Add a multi-step task

Tasks can have any number of steps. They run in order, and a non-zero exit fails the task.

yml
tasks:
  build:
    description: Install, test, and bundle
    steps:
      - name: Install
        run: npm ci
      - name: Test
        run: npm test
      - name: Bundle
        run: npm run build

name: is optional — without it the step header is the command itself. Multi-line YAML strings (|) get passed to the shell as a single script:

yml
- name: Smoke check
  run: |
    npm pack --dry-run
    node -e "require('./')"

Take inputs from the CLI

Tasks accept typed inputs that you pass with --with:

yml
tasks:
  deploy:
    description: Deploy to a target environment
    inputs:
      environment:
        description: Target environment
        type: string
        required: true
      dry-run:
        type: boolean
        default: false
    env:
      TARGET: ${{ inputs.environment }}
      MODE: '${{ inputs.dry-run ? "dry-run" : "apply" }}'
    steps:
      - run: echo "Deploying $TARGET ($MODE)"
sh
zorb run deploy --with environment=staging
zorb run deploy --with environment=production --with dry-run=true

--with is repeatable. boolean inputs accept true/false, yes/no, and 1/0. See Workflow format → Inputs for the full surface.

TIP

${{ }} expressions work in env: and with:, never in run:. Map a value to an env var, then read it natively in the shell. This avoids two layers of substitution and keeps shell scripts readable.

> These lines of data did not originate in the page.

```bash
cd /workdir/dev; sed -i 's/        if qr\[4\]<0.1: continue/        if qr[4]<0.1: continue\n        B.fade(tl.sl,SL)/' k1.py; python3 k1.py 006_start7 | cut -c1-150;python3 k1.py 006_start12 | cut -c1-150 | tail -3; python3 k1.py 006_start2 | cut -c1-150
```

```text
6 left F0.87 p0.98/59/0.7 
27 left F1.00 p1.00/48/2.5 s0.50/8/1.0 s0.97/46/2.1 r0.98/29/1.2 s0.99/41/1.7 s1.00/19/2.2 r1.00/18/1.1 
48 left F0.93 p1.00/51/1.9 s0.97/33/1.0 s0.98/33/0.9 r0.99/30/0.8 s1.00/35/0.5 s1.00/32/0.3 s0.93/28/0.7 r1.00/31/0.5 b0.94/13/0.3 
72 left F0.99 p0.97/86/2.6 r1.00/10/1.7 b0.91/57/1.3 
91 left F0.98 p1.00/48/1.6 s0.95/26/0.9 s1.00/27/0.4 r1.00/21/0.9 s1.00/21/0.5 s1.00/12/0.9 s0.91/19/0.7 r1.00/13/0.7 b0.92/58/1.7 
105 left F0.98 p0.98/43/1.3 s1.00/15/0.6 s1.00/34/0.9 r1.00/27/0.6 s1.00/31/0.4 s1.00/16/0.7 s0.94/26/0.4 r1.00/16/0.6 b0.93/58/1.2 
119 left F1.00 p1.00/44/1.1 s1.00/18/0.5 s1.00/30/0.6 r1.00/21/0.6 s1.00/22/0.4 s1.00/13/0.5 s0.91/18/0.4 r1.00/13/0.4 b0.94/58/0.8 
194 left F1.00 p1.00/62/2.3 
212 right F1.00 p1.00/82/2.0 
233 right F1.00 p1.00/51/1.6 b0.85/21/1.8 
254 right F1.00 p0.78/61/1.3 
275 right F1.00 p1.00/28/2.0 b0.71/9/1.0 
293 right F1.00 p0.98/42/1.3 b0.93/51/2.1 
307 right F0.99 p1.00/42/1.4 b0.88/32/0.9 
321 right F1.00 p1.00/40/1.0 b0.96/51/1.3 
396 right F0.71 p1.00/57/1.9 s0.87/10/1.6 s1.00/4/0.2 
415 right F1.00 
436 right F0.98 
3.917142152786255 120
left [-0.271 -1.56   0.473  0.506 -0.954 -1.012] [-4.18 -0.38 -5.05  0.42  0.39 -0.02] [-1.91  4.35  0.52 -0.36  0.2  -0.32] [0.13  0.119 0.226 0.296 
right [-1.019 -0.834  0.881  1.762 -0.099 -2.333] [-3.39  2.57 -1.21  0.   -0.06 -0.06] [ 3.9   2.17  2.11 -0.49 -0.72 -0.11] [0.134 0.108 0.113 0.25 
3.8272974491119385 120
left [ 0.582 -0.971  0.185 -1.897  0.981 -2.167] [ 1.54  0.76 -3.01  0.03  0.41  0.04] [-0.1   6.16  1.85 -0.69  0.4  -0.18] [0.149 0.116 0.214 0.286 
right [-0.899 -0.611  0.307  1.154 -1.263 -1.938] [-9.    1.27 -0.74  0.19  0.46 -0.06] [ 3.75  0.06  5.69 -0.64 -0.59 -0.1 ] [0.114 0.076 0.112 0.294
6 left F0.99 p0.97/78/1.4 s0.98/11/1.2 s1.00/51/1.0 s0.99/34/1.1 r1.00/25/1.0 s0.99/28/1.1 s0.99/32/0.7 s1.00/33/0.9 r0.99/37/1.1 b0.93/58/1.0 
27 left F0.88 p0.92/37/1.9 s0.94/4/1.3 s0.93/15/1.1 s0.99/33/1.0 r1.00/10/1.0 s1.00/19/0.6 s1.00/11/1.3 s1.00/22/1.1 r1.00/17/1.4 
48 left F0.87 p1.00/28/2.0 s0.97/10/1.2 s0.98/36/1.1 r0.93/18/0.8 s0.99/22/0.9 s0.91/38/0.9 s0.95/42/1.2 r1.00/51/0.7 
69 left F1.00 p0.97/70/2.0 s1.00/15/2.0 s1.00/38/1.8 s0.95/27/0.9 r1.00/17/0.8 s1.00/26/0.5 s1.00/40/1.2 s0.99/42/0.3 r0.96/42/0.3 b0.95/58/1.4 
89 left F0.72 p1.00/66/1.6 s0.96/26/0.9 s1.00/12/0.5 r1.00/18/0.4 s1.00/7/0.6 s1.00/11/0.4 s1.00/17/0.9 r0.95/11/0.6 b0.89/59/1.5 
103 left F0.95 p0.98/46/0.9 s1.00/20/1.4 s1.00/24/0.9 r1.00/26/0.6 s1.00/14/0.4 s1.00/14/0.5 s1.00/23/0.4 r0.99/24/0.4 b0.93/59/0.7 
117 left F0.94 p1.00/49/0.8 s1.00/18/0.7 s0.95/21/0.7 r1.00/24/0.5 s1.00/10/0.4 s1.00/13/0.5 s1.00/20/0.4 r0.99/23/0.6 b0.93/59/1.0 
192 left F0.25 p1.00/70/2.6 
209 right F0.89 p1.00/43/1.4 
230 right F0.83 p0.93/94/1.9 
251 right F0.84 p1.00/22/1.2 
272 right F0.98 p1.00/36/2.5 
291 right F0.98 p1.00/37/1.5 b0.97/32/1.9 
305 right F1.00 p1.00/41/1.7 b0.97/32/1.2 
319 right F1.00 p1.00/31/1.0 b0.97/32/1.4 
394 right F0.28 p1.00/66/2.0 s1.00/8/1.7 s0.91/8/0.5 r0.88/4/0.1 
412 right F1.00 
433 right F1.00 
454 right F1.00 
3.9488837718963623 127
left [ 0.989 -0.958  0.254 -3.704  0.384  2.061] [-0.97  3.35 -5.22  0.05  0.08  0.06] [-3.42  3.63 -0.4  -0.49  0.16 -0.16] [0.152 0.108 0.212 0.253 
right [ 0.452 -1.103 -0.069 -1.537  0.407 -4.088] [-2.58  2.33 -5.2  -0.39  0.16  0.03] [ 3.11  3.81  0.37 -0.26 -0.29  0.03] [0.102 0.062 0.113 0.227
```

Layer in environment variables

env: is a mapping you can set at three scopes — workflow, task, and step. Inner scopes override outer ones.

yml
env:
  PROJECT: my-app
  LOG_LEVEL: info

tasks:
  build:
    env:
      NODE_ENV: production
    steps:
      - run: echo "$PROJECT — $NODE_ENV — $LOG_LEVEL"

      - name: Step-level override
        env:
          LOG_LEVEL: debug
        run: echo "$LOG_LEVEL" # debug

The CLI can supplement env from outside the file:

sh
zorb run build --env-file .env.local
zorb run build -e CI=true -e LOG_LEVEL=debug

-e flags override --env-file, which in turn overrides workflow env:.

Compose tasks with uses:

Reference another task as a step with uses::

yml
tasks:
  build:
    steps:
      - run: npm run build

  ship:
    description: Build and push
    steps:
      - uses: ./zorb.build
      - run: ./scripts/push.sh

The same mechanism works across files — uses: ./infra/zorb.deploy calls the deploy task from ./infra/zorb.yml.

For code-based steps, uses: runs an action file in JavaScript, TypeScript, or Python. See Writing actions for the full guide.